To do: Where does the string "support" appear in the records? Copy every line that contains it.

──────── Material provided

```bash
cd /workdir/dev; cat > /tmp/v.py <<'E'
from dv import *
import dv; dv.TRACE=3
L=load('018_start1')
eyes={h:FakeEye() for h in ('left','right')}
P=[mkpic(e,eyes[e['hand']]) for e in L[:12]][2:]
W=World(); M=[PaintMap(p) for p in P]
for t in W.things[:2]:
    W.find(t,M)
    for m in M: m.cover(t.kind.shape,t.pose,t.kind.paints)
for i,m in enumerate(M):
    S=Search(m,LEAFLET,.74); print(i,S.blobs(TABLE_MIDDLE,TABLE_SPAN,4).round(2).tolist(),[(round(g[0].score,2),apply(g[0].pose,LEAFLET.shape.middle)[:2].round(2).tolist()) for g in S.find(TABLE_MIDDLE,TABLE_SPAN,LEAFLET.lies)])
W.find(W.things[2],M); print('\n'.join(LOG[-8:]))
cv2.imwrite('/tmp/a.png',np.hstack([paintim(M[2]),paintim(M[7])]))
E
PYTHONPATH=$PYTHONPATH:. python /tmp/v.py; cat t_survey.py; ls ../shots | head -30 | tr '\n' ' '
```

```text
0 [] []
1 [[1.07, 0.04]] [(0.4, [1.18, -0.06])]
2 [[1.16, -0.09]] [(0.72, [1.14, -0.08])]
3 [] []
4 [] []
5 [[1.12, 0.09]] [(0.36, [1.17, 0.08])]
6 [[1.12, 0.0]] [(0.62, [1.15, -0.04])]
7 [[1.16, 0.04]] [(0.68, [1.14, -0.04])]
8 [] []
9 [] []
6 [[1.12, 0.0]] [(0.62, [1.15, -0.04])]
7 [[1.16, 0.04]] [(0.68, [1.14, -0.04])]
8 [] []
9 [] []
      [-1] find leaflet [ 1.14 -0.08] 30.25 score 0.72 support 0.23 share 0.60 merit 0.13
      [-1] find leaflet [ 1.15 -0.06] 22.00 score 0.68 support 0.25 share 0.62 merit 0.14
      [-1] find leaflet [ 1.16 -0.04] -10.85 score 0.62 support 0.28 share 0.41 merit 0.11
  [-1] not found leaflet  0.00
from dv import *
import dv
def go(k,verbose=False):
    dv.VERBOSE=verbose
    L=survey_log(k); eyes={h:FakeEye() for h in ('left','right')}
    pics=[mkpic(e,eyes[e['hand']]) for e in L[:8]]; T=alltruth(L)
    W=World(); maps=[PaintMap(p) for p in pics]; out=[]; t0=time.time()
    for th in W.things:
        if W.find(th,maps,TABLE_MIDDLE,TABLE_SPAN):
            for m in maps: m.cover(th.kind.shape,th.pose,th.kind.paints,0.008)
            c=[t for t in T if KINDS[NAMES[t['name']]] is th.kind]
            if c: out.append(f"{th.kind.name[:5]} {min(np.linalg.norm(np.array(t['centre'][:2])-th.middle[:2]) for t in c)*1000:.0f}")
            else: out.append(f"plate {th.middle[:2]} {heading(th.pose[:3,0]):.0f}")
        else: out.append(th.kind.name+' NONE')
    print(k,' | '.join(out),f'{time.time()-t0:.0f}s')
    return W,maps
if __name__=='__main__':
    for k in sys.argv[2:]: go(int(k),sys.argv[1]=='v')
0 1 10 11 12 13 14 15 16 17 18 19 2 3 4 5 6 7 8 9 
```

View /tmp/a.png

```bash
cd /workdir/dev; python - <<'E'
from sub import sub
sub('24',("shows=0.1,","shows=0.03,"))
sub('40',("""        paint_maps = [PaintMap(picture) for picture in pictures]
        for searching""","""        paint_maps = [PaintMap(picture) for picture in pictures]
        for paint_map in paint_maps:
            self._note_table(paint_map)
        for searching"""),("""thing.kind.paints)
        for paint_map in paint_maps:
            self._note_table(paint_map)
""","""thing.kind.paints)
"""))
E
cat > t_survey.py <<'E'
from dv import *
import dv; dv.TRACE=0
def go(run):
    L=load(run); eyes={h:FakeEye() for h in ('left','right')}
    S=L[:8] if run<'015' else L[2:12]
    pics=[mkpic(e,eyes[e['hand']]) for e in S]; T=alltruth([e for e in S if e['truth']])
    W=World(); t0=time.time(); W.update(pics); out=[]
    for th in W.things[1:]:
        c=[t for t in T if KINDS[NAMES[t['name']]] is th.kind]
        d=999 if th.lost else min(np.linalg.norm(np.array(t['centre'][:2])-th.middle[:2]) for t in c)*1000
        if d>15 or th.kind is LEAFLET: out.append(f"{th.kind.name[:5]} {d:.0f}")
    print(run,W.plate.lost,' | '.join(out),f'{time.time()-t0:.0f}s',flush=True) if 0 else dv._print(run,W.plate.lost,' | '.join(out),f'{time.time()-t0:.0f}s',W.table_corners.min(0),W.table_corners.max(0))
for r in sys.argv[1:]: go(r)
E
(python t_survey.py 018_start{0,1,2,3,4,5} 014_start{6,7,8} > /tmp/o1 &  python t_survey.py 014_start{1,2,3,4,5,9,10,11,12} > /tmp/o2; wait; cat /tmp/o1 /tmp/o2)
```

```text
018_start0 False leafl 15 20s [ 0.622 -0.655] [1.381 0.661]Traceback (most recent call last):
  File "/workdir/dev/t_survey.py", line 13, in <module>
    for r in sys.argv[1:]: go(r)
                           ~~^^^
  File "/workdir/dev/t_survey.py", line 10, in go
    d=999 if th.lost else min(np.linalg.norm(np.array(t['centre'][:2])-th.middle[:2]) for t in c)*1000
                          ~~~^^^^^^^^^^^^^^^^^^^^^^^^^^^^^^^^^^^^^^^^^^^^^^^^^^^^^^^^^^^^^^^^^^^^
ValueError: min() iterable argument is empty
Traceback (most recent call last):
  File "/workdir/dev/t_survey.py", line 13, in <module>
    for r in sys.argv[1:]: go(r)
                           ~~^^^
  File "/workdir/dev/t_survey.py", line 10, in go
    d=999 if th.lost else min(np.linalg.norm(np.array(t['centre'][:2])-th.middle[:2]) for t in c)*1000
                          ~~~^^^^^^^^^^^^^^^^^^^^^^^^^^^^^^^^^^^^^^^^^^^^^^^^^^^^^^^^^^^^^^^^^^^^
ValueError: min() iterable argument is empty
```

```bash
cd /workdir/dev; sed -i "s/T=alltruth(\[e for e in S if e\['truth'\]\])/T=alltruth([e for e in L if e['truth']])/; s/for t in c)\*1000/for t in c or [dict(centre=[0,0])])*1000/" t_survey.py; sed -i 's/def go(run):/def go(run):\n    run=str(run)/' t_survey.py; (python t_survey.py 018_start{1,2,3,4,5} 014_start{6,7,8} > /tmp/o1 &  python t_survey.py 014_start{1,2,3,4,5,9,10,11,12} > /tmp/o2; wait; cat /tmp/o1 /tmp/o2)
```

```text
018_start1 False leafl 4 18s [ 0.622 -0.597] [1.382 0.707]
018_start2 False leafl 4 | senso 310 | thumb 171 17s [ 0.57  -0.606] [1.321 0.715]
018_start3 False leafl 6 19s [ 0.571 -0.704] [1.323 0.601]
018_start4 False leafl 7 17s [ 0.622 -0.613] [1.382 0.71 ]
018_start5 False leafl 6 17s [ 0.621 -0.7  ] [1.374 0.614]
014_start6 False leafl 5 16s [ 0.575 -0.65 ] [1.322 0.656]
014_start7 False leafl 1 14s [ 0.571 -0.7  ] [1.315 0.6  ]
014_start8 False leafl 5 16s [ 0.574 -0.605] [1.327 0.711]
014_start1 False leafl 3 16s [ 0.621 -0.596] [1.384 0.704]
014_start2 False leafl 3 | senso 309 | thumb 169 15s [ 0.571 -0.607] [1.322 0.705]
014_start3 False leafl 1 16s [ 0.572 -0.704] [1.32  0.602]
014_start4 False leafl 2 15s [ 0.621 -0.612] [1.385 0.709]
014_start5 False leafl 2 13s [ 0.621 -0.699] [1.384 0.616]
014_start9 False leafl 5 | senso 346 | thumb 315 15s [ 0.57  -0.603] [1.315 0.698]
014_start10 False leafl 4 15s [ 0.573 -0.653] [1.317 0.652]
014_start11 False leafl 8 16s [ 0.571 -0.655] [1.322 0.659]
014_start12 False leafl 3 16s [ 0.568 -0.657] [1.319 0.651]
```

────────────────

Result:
      [-1] find leaflet [ 1.14 -0.08] 30.25 score 0.72 support 0.23 share 0.60 merit 0.13
      [-1] find leaflet [ 1.15 -0.06] 22.00 score 0.68 support 0.25 share 0.62 merit 0.14
      [-1] find leaflet [ 1.16 -0.04] -10.85 score 0.62 support 0.28 share 0.41 merit 0.11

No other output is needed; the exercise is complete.